Of these kinds of doubles, only mocks insist upon behavior verification. The other doubles can, and usually do, use state verification. Mocks actually do behave like other doubles during the exercise phase, as they need to make the SUT believe it’s talking with its real collaborators - but mocks differ in the setup and the verification phases.”
“Mock objects always use behavior verification, a stub can go either way. Meszaros refers to stubs that use behavior verification as a Test Spy. The difference is in how exactly the double runs and verifies and I’ll leave that for you to explore on your own.”
Test Driven Development
“The classical TDD style is to use real objects if possible and a double if it’s awkward to use the real thing. So a classical TDDer would use a real warehouse and a double for the mail service. The kind of double doesn’t really matter that much.
A mockist TDD practitioner, however, will always use a mock for any object with interesting behavior. In this case for both the warehouse and the mail service.

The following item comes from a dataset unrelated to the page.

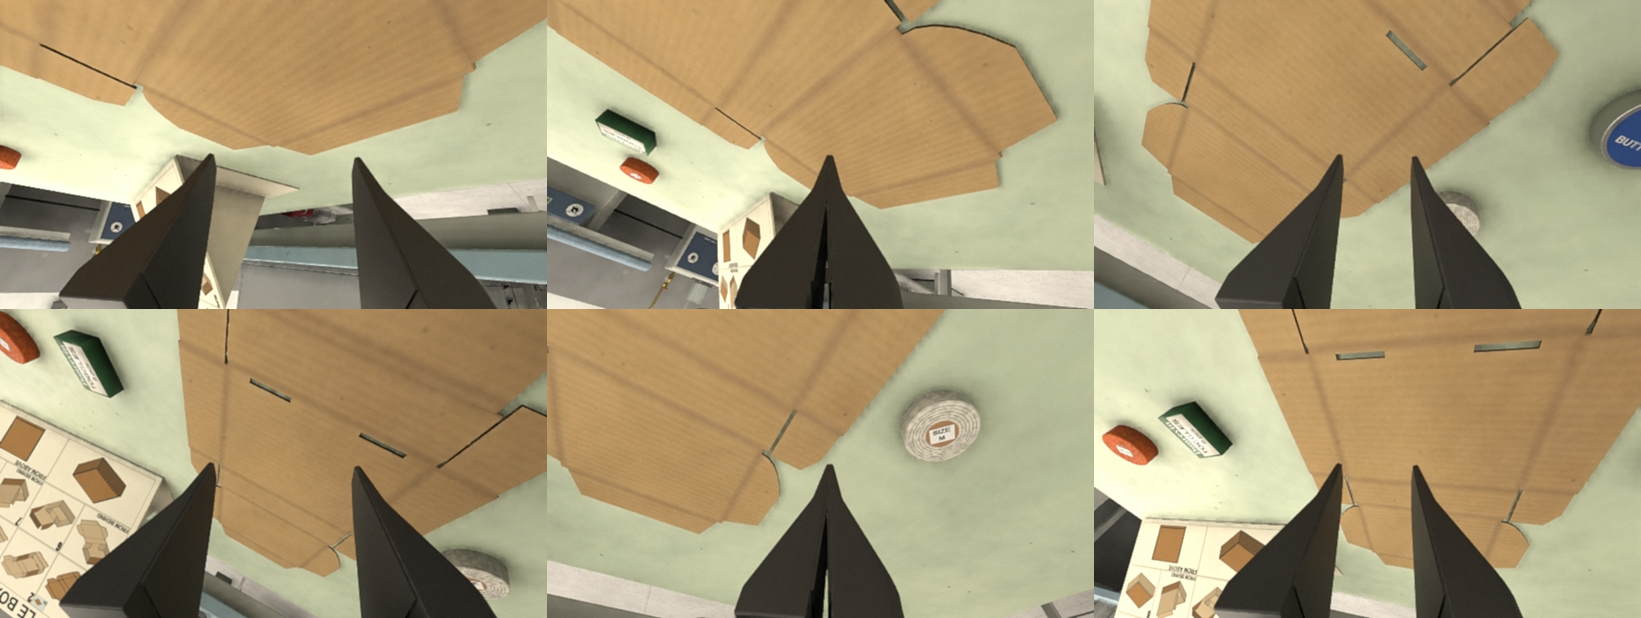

”An important offshoot of the mockist style is that of Behavior Driven Development (BDD). BDD was originally developed by my colleague Dan North as a technique to better help people learn Test Driven Development by focusing on how TDD operates as a design technique. This led to renaming tests as behaviors to better explore where TDD helps with thinking about what an object needs to do. BDD takes a mockist approach, but it expands on this, both with its naming styles, and with its desire to integrate analysis within its technique. I won’t go into this more here, as the only relevance to this article is that **BDD is another variation on TDD that tends **to use mockist testing. I’ll leave it to you to follow the link for more information.”
“Occasionally you do run into things that are really hard to use state verification on, even if they aren’t awkward collaborations. A great example of this is a cache. The whole point of a cache is that you can’t tell from its state whether the cache hit or missed - this is a case where behavior verification would be the wise choice for even a hard core classical TDDer. I’m sure there are other exceptions in both directions.”
“It’s at this point that I should stress that whichever style of test you use, you must combine it with coarser grained acceptance tests that operate across the system as a whole. I’ve often come across projects which were late in using acceptance tests and regretted it.”
“TDD’s origins were a desire to get strong automatic regression testing that supported evolutionary design. Along the way its practitioners discovered that writing tests first made a significant improvement to the design process.”
“As I’ve learned from Test Driven Development itself, it’s often hard to judge a technique without trying it seriously.”